A breakthrough for high luminosity

Jan 15, 2020

A handshake 100 metres underground isn’t something you see every day. But on Friday, 13 December, that’s exactly how Fabiola Gianotti, CERN Director-General, Frédérick Bordry, Director for Accelerators and Technology, Lucio Rossi, High-Luminosity LHC project leader, and Oliver Brüning, his deputy, marked the connection of the LHC tunnel with that of its successor, the High-Luminosity LHC. “This is a crucial milestone for the High-Luminosity LHC,” said Lucio Rossi. “These structures will house equipment that is needed to reach high luminosity.”

For the past 18 months, diggers have been at work underground to excavate the structures for the future accelerator. Work is focused on Point 1, where the ATLAS experiment is located, and Point 5, which houses the CMS experiment. Most of the equipment that will be installed in these locations is designed to boost the luminosity – or to put it another way, the number of collisions – at the heart of these two experiments. 

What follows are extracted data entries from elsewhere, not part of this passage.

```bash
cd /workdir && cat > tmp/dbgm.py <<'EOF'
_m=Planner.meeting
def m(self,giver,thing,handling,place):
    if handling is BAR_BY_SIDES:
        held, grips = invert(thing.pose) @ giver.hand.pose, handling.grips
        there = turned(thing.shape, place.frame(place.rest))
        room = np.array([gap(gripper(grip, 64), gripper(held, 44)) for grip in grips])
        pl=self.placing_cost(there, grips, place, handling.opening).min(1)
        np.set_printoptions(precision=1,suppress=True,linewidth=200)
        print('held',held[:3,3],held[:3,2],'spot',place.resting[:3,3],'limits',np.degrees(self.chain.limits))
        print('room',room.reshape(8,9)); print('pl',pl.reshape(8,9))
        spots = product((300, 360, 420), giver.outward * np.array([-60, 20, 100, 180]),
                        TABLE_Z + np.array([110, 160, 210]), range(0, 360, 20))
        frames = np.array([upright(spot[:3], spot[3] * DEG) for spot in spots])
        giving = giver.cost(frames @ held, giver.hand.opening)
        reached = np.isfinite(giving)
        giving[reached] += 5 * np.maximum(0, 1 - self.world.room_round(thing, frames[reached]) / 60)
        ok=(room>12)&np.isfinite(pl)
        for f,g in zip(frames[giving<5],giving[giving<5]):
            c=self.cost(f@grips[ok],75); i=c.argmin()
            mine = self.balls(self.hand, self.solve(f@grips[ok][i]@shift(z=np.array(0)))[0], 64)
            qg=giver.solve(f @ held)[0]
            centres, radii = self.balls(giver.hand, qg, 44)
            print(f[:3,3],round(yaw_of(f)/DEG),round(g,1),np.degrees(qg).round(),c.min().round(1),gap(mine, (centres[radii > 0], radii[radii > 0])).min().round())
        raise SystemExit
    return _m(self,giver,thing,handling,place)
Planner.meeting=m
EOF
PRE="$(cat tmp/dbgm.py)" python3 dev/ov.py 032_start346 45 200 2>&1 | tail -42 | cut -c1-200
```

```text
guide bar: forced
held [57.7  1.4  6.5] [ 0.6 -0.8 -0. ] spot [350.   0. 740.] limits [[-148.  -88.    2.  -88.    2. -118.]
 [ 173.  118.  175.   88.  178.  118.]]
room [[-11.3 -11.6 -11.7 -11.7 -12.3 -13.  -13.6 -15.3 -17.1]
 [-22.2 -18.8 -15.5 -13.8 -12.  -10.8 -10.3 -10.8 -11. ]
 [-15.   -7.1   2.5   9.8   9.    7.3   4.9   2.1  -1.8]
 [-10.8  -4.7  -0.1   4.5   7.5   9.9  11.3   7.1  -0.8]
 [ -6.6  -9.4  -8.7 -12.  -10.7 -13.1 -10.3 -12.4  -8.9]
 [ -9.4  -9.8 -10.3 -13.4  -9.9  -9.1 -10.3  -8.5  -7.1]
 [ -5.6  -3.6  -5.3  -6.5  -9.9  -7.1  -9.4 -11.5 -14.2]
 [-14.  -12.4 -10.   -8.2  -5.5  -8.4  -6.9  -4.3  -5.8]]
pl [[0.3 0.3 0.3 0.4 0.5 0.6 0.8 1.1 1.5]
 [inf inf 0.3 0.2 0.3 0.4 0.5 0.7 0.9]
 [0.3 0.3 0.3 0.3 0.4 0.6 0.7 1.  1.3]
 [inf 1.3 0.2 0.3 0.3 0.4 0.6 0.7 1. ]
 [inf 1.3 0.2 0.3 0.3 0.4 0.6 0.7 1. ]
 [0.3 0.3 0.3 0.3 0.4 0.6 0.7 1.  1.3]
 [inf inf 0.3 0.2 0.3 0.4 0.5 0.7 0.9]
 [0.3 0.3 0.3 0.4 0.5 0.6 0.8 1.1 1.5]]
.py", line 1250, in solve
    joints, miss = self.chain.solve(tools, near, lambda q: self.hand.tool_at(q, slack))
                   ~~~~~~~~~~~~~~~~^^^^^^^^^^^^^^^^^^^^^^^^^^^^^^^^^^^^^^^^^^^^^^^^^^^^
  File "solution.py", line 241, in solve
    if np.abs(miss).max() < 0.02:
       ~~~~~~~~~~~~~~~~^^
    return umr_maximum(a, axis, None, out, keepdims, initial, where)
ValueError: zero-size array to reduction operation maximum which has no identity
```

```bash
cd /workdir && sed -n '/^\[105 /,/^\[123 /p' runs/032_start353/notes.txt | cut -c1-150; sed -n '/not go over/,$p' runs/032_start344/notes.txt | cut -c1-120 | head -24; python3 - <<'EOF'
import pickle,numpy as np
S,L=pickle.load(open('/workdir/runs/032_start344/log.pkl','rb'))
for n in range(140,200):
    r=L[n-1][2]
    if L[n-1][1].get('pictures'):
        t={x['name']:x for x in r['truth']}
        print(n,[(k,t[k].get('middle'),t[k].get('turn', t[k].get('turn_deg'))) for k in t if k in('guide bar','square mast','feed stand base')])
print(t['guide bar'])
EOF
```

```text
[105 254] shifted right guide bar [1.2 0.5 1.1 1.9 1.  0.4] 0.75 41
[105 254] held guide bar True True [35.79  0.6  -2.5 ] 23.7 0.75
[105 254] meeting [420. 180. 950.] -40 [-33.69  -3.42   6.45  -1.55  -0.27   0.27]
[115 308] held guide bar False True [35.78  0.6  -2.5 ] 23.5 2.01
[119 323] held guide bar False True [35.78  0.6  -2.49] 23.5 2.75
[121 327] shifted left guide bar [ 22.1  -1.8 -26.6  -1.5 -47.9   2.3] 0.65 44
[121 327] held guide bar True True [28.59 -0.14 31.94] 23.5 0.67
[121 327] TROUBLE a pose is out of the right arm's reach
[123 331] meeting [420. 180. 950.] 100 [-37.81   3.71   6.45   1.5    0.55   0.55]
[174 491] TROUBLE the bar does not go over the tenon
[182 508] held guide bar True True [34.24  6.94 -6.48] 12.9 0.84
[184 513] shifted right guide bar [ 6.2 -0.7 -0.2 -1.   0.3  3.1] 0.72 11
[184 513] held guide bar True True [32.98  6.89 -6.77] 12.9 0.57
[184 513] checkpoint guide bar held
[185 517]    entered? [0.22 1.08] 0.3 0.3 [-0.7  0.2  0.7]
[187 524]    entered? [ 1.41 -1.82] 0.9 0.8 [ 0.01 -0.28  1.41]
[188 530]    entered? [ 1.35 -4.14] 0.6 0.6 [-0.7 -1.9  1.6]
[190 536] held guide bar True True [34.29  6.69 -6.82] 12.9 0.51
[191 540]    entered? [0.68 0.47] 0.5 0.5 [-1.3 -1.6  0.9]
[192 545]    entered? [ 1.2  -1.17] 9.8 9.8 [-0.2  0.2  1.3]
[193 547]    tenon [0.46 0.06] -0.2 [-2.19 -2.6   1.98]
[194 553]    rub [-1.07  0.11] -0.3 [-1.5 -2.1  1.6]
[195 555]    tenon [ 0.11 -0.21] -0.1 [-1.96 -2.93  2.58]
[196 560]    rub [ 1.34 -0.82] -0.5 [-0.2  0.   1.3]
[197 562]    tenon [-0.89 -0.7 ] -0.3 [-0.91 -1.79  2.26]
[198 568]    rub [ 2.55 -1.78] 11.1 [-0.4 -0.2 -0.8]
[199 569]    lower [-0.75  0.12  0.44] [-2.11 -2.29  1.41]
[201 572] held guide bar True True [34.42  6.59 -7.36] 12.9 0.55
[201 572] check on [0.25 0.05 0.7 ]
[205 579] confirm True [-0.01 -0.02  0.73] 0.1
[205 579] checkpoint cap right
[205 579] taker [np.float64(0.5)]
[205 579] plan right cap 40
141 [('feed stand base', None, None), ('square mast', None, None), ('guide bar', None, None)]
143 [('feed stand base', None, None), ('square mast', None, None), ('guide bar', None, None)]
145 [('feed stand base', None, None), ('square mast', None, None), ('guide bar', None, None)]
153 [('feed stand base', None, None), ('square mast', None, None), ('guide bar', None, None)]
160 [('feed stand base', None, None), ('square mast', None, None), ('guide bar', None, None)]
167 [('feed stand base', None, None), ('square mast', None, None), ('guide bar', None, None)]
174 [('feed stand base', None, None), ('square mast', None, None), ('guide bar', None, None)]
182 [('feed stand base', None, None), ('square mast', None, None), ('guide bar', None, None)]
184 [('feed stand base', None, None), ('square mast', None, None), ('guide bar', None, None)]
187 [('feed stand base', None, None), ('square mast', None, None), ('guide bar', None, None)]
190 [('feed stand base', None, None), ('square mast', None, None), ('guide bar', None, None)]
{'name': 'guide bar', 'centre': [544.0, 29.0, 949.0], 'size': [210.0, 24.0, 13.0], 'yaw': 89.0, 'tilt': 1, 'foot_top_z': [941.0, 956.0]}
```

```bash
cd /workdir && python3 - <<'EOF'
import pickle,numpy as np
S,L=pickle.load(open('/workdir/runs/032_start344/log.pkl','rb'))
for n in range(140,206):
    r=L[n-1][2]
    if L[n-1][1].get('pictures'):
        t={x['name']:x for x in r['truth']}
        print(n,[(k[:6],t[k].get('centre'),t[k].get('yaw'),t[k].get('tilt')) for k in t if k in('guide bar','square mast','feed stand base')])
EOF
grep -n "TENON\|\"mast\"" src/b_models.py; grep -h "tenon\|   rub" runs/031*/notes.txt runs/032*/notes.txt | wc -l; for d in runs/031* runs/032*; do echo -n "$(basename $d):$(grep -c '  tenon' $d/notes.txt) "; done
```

At each site, the underground constructions consist of a shaft around 80 metres deep, a service cavern, a 300-metre tunnel and four 50-metre tunnels connecting the new structures to the existing LHC tunnel. Around 80% of the excavations on the two sites are now complete: after having dug the shafts, the caverns and almost all of the two longer tunnels, the civil engineering companies are now working on the tunnels that will connect the new structures to the LHC tunnel. And as a result they connected the LHC with its successor, at Point 5 on 11 December and then at Point 1 the following day. “These connection works were completed with almost surgical precision, so as to minimise damage to the tunnel and to protect the LHC as much as possible from the dust produced by cutting through the concrete,” explains Pieter Mattelaer, Project Manager – Civil Engineering, High-Luminosity LHC Project.

A second connection between the new tunnels and the LHC tunnel should be completed before summer 2020. The underground structures will be fully completed by mid-2021, while the surface buildings will be completed by mid-2022.